This generalized function will make creating the force functions far easier.

[Silence]

Well, theory often doesn't keep up with real life due to unknown factors. At any rate, I'm assuming your root function was such in both the y and z coordinates, and that the same goes for everything else. If not, what results did the triangle have?

Anyway, I trust that your calculations are correct, so the least we can do is support the shape that does work. Also, do you agree that the shapes can just be made narrower in order to make them more "streamlined," or will that have major negative effects?

EDIT: Didn't see the last two posts because I picked up on this post from earlier, but that shouldn't matter that much. The conversation went a bit over my head there, but I really don't think it needs to be that complicated. Note the picture I posted: because the chamber is relatively full, the pressure is high; but the surface area of the water where it touches the air is low (as opposed to greater/constant surface area, as found in standard air pressure PCs), so the force is relatively average. When the water level drops, the pressure will also drop--but since the surface area increases greatly, the force still stays somewhat average.

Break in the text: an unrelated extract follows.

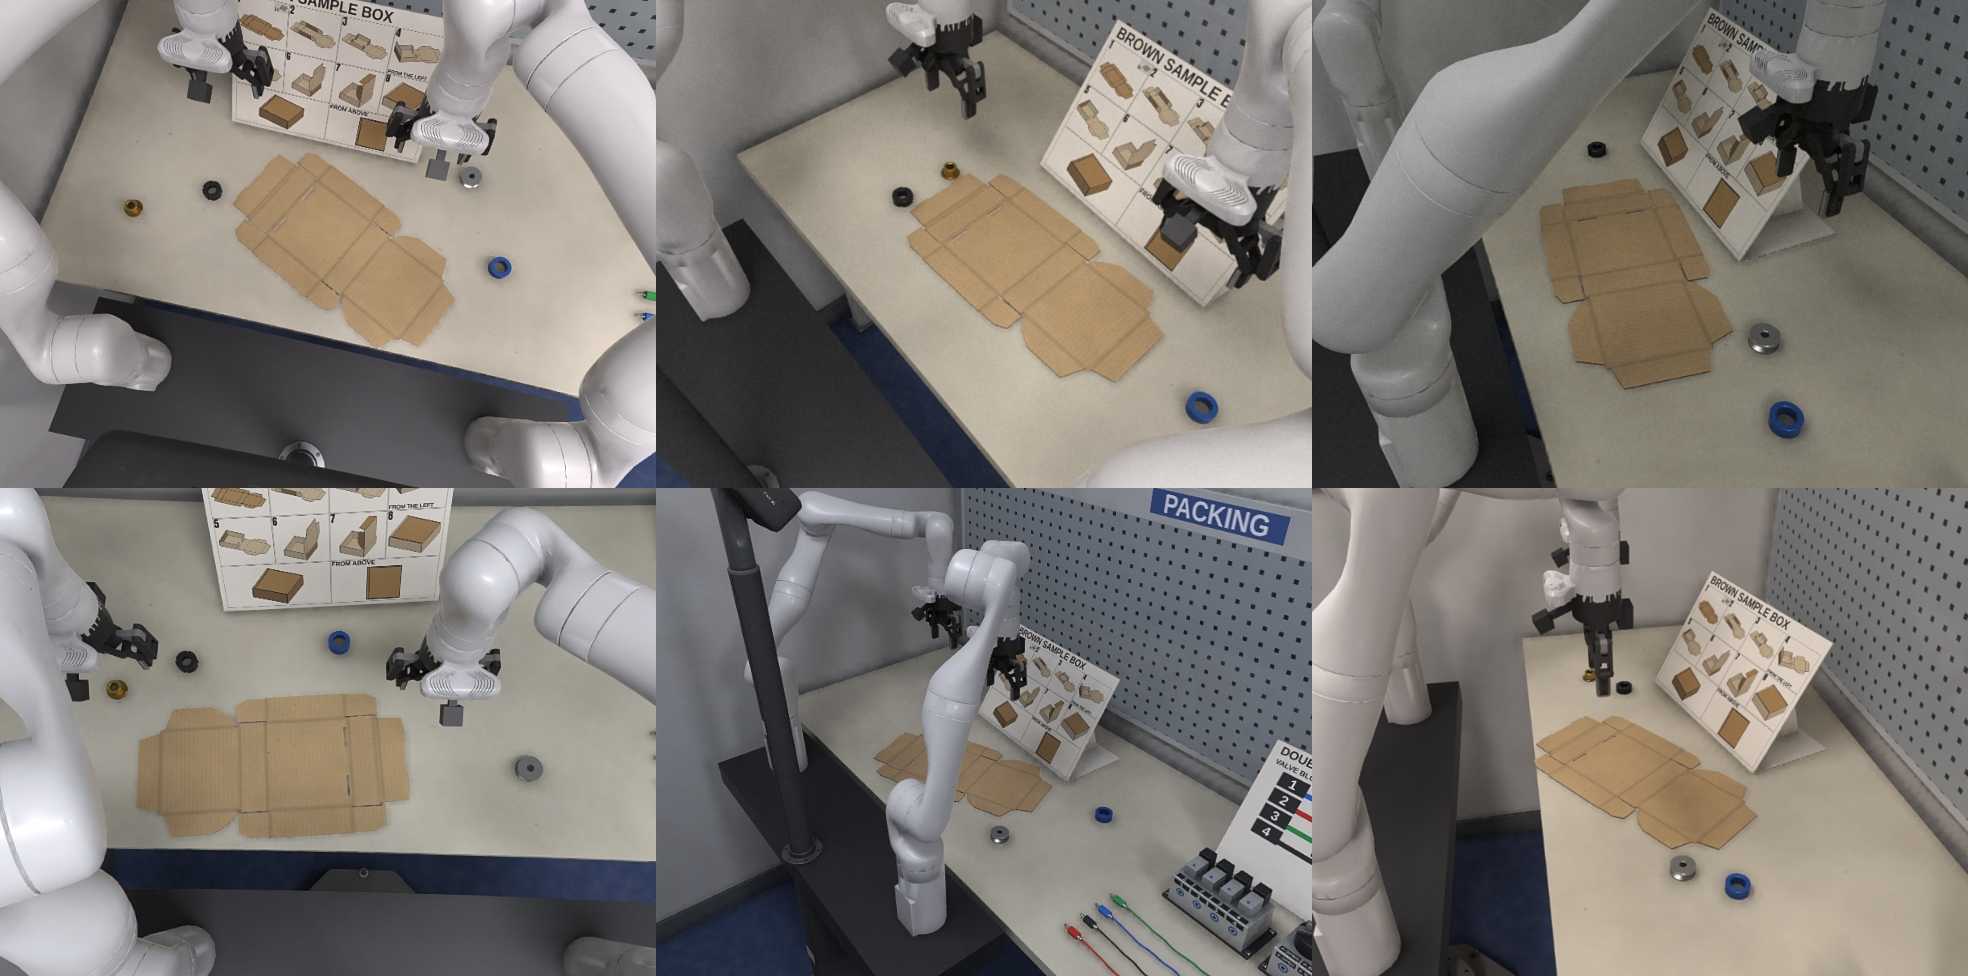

Naturally, all this assumes that force=pressure*area.

What Ben is trying to do is find the PC shape that matches the pressure and area at different water levels in such a way that the force remains constant. Because the two are inversely varied, there are a variety of ways to find the best shape--and the various ways are what Ben and I had been discussing recently in this thread. I just find it revolutionary that PC shape has such a great effect--for example, an APH with a 1/2" pump and 3" PCs might have 9/4 as much power as an APH with a 1/2" pump and 2" PCs due to the extra area. In fact, I just realized why Duxburian says large PCs provide more power than small ones!

Anyway, if you're confused, Ben's probably right in stating that the Wikipedia article will help (who knows, he might even edit it to include this stuff!). I haven't read through the whole thing though, but it is absolutely necessary to understand the two equations I quoted earlier: P=F/A (or more specifically, F=PA) and Boyle's Law, or PV=k.

[Ben]

Quote:

Well, theory often doesn't keep up with real life due to unknown factors. At any rate, I'm assuming your root function was such in both the y and z coordinates, and that the same goes for everything else. If not, what results did the triangle have?

I'm not quite sure what you mean by the y and z coordinates. It's a 2D function rotated around the x-axis. Could you explain in more detail?

As for the results of different shapes, I think I'll be working on redoing those functions for a large variety of shapes. The curved inward (convex?) shape provides relatively constant force, and is the best we've seen so far.

The image you posted also will not provide constant force. It will provide slightly more constant force, but not close to constant force. The chamber has to be curved inward to provide close to constant force.

[Silence]

I apologize--I was just too lazy to explain or draw what I was trying to describe in reasonable detail. I did it just now, and it barely took me five minutes!

Here's a diagram detailing what I meant by 2D/shape only in the y-coordinates (with x pointing up, as in your sketches):


And here's what I meant by 3D/shape in both the y- and z-coordinates:


As you can see, the perspective and quality isn't perfect; but it was done quickly in Paint, so what can I say? Note that I just chose random functions for each one: the first is a 3D-function in the shape you were describing as the best one, and the second is basically a triangle.

If we're talking about three dimensions, the area of the root function in 3D and the triangle in 2D increases by a constant. At any rate, I can now see why the shape in which the walls curve inward (concave for me, convex for you) is the best--and I really answered it in my last post. Because Boyle's Law involves an inverse variation, the area should increase at a quicker and quicker rate as the PC is emptied, because the pressure actually starts dropping more quickly (and why you really only see dropoff at the end, though that's also due to the smaller area at the end in spherical PCs). Thus, the area has to increase much more rapidly than I had expected. Thanks for sticking to your original conclusion until I had cleared this up...

[Ben]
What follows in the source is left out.